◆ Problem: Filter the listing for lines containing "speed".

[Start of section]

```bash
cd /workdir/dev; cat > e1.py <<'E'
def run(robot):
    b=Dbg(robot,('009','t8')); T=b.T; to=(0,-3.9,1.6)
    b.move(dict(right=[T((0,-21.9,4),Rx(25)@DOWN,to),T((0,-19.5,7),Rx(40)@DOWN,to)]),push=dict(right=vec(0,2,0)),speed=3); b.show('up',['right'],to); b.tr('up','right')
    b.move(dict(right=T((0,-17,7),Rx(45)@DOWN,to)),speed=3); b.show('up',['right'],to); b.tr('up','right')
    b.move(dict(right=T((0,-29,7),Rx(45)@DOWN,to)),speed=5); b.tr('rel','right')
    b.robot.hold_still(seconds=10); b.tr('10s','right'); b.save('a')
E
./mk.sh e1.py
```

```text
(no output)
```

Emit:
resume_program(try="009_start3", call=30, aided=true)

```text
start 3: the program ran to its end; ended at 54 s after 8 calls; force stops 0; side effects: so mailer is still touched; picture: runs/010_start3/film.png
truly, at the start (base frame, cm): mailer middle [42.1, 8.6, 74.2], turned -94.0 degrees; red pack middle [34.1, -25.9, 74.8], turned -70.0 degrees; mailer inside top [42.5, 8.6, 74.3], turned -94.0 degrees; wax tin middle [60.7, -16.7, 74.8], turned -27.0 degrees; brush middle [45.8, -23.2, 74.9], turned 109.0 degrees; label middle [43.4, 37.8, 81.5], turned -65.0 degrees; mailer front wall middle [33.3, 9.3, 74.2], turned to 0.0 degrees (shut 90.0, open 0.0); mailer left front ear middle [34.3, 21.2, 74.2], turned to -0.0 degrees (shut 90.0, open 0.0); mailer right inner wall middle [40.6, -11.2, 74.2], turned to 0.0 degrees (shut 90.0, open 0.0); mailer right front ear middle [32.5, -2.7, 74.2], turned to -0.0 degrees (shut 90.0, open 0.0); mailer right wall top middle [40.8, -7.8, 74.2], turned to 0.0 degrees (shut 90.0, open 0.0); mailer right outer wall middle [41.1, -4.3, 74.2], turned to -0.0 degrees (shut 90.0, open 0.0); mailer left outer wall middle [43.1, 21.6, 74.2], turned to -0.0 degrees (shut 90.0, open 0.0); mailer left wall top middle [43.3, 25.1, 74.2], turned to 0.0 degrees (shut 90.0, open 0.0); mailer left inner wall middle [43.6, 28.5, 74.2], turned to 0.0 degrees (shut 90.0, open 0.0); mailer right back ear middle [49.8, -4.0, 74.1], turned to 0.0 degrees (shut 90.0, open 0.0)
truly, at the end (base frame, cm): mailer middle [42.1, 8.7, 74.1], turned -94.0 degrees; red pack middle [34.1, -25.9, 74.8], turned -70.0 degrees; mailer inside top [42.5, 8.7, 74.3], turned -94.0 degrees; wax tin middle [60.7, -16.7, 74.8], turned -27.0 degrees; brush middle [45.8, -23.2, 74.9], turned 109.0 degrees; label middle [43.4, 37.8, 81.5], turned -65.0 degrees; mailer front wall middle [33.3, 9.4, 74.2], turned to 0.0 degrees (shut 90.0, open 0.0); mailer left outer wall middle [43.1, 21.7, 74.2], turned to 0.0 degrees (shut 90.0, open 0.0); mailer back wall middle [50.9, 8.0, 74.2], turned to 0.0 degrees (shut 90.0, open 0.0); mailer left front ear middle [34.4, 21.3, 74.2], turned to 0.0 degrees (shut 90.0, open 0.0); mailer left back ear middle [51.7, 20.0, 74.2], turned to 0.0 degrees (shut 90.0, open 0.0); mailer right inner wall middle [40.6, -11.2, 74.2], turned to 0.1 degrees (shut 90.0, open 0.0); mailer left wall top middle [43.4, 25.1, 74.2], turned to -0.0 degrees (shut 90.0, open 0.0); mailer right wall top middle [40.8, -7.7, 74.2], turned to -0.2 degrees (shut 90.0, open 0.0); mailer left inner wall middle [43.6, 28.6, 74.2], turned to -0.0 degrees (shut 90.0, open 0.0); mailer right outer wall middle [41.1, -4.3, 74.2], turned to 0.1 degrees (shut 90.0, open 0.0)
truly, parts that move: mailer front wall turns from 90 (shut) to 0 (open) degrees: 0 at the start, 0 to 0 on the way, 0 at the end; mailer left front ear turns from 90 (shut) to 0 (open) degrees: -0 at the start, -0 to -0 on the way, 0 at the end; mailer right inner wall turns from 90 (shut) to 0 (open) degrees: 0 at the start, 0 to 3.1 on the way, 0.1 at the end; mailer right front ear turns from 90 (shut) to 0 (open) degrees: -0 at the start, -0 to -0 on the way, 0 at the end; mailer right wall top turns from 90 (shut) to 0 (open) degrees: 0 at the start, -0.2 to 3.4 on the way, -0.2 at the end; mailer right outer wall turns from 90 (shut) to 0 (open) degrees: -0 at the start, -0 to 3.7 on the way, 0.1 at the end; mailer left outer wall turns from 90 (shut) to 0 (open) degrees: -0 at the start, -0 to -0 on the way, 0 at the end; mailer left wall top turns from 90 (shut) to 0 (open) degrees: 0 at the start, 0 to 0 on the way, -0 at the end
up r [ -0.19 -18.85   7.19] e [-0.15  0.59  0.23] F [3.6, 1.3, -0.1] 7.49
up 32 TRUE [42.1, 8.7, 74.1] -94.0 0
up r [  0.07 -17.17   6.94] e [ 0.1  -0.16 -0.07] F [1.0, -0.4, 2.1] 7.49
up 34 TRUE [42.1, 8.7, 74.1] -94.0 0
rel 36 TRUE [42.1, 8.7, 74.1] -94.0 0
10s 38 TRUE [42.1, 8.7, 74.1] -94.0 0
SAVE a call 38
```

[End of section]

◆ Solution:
    b.move(dict(right=[T((0,-21.9,4),Rx(25)@DOWN,to),T((0,-19.5,7),Rx(40)@DOWN,to)]),push=dict(right=vec(0,2,0)),speed=3); b.show('up',['right'],to); b.tr('up','right')
    b.move(dict(right=T((0,-17,7),Rx(45)@DOWN,to)),speed=3); b.show('up',['right'],to); b.tr('up','right')
    b.move(dict(right=T((0,-29,7),Rx(45)@DOWN,to)),speed=5); b.tr('rel','right')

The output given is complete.